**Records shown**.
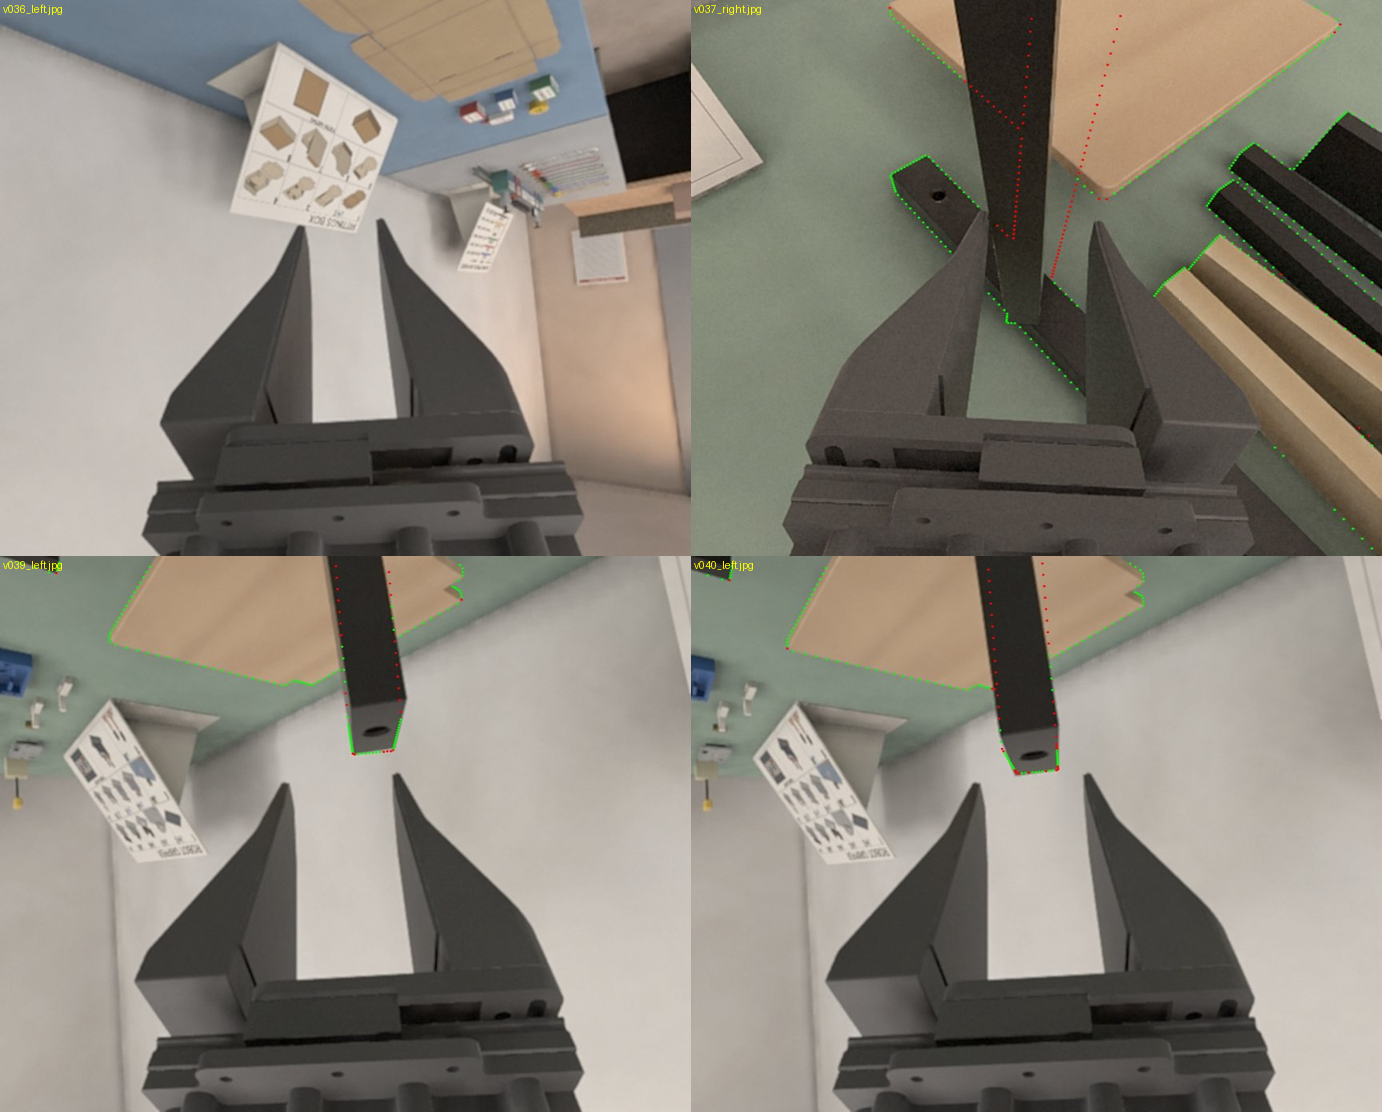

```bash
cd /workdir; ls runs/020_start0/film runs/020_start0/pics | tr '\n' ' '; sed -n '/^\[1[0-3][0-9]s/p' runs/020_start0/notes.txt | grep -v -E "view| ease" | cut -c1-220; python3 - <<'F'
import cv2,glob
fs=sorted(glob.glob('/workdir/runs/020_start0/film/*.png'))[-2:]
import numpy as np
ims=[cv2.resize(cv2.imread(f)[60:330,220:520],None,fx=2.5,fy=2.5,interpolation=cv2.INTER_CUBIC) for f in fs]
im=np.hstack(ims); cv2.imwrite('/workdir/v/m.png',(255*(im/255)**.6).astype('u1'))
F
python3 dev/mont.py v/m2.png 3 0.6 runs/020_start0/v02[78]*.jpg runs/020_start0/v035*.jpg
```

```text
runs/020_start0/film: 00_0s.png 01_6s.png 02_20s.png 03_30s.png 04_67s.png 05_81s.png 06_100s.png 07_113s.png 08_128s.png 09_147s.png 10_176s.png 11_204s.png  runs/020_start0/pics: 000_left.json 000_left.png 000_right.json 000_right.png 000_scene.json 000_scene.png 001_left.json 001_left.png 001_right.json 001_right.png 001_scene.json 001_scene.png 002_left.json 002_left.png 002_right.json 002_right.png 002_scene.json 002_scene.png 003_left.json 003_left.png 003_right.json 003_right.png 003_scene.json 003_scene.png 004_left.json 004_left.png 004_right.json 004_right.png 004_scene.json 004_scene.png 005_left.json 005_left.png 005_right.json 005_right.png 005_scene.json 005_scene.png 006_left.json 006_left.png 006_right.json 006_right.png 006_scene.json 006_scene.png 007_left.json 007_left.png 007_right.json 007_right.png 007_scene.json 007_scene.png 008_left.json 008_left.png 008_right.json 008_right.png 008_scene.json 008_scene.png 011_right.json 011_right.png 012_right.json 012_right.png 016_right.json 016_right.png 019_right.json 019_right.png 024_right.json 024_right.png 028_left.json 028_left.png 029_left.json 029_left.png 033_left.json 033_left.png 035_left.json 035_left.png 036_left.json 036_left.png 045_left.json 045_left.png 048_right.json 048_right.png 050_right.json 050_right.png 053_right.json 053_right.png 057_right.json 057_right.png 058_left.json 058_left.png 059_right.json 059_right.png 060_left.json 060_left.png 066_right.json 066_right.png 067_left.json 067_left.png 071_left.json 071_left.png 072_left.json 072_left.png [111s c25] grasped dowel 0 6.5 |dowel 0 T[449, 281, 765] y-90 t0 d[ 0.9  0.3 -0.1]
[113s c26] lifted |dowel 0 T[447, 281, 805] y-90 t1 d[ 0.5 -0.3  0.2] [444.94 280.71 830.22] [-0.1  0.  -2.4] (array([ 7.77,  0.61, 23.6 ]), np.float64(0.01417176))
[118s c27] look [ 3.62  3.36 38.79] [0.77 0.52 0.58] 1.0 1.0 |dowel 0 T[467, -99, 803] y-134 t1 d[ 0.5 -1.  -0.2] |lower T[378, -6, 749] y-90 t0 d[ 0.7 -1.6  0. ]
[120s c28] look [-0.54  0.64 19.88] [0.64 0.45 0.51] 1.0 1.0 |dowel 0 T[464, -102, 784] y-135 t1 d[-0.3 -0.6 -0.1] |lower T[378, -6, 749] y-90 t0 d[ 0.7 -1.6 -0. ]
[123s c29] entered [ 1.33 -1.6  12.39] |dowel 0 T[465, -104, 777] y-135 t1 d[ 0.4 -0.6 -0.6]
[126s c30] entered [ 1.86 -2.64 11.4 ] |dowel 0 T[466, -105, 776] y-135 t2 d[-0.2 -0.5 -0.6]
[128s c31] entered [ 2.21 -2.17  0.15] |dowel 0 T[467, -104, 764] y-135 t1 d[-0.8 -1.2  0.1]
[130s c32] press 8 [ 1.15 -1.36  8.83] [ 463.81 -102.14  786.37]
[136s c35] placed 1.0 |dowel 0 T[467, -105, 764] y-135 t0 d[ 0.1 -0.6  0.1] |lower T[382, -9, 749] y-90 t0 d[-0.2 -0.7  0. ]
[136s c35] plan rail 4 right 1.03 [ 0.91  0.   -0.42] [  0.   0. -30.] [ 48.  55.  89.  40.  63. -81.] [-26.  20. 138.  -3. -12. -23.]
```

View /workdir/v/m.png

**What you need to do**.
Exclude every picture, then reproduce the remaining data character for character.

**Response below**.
```bash
cd /workdir; ls runs/020_start0/film runs/020_start0/pics | tr '\n' ' '; sed -n '/^\[1[0-3][0-9]s/p' runs/020_start0/notes.txt | grep -v -E "view| ease" | cut -c1-220; python3 - <<'F'
import cv2,glob
fs=sorted(glob.glob('/workdir/runs/020_start0/film/*.png'))[-2:]
import numpy as np
ims=[cv2.resize(cv2.imread(f)[60:330,220:520],None,fx=2.5,fy=2.5,interpolation=cv2.INTER_CUBIC) for f in fs]
im=np.hstack(ims); cv2.imwrite('/workdir/v/m.png',(255*(im/255)**.6).astype('u1'))
F
python3 dev/mont.py v/m2.png 3 0.6 runs/020_start0/v02[78]*.jpg runs/020_start0/v035*.jpg
```

```text
runs/020_start0/film: 00_0s.png 01_6s.png 02_20s.png 03_30s.png 04_67s.png 05_81s.png 06_100s.png 07_113s.png 08_128s.png 09_147s.png 10_176s.png 11_204s.png  runs/020_start0/pics: 000_left.json 000_left.png 000_right.json 000_right.png 000_scene.json 000_scene.png 001_left.json 001_left.png 001_right.json 001_right.png 001_scene.json 001_scene.png 002_left.json 002_left.png 002_right.json 002_right.png 002_scene.json 002_scene.png 003_left.json 003_left.png 003_right.json 003_right.png 003_scene.json 003_scene.png 004_left.json 004_left.png 004_right.json 004_right.png 004_scene.json 004_scene.png 005_left.json 005_left.png 005_right.json 005_right.png 005_scene.json 005_scene.png 006_left.json 006_left.png 006_right.json 006_right.png 006_scene.json 006_scene.png 007_left.json 007_left.png 007_right.json 007_right.png 007_scene.json 007_scene.png 008_left.json 008_left.png 008_right.json 008_right.png 008_scene.json 008_scene.png 011_right.json 011_right.png 012_right.json 012_right.png 016_right.json 016_right.png 019_right.json 019_right.png 024_right.json 024_right.png 028_left.json 028_left.png 029_left.json 029_left.png 033_left.json 033_left.png 035_left.json 035_left.png 036_left.json 036_left.png 045_left.json 045_left.png 048_right.json 048_right.png 050_right.json 050_right.png 053_right.json 053_right.png 057_right.json 057_right.png 058_left.json 058_left.png 059_right.json 059_right.png 060_left.json 060_left.png 066_right.json 066_right.png 067_left.json 067_left.png 071_left.json 071_left.png 072_left.json 072_left.png [111s c25] grasped dowel 0 6.5 |dowel 0 T[449, 281, 765] y-90 t0 d[ 0.9  0.3 -0.1]
[113s c26] lifted |dowel 0 T[447, 281, 805] y-90 t1 d[ 0.5 -0.3  0.2] [444.94 280.71 830.22] [-0.1  0.  -2.4] (array([ 7.77,  0.61, 23.6 ]), np.float64(0.01417176))
[118s c27] look [ 3.62  3.36 38.79] [0.77 0.52 0.58] 1.0 1.0 |dowel 0 T[467, -99, 803] y-134 t1 d[ 0.5 -1.  -0.2] |lower T[378, -6, 749] y-90 t0 d[ 0.7 -1.6  0. ]
[120s c28] look [-0.54  0.64 19.88] [0.64 0.45 0.51] 1.0 1.0 |dowel 0 T[464, -102, 784] y-135 t1 d[-0.3 -0.6 -0.1] |lower T[378, -6, 749] y-90 t0 d[ 0.7 -1.6 -0. ]
[123s c29] entered [ 1.33 -1.6  12.39] |dowel 0 T[465, -104, 777] y-135 t1 d[ 0.4 -0.6 -0.6]
[126s c30] entered [ 1.86 -2.64 11.4 ] |dowel 0 T[466, -105, 776] y-135 t2 d[-0.2 -0.5 -0.6]
[128s c31] entered [ 2.21 -2.17  0.15] |dowel 0 T[467, -104, 764] y-135 t1 d[-0.8 -1.2  0.1]
[130s c32] press 8 [ 1.15 -1.36  8.83] [ 463.81 -102.14  786.37]
[136s c35] placed 1.0 |dowel 0 T[467, -105, 764] y-135 t0 d[ 0.1 -0.6  0.1] |lower T[382, -9, 749] y-90 t0 d[-0.2 -0.7  0. ]
[136s c35] plan rail 4 right 1.03 [ 0.91  0.   -0.42] [  0.   0. -30.] [ 48.  55.  89.  40.  63. -81.] [-26.  20. 138.  -3. -12. -23.]
```

View /workdir/v/m.png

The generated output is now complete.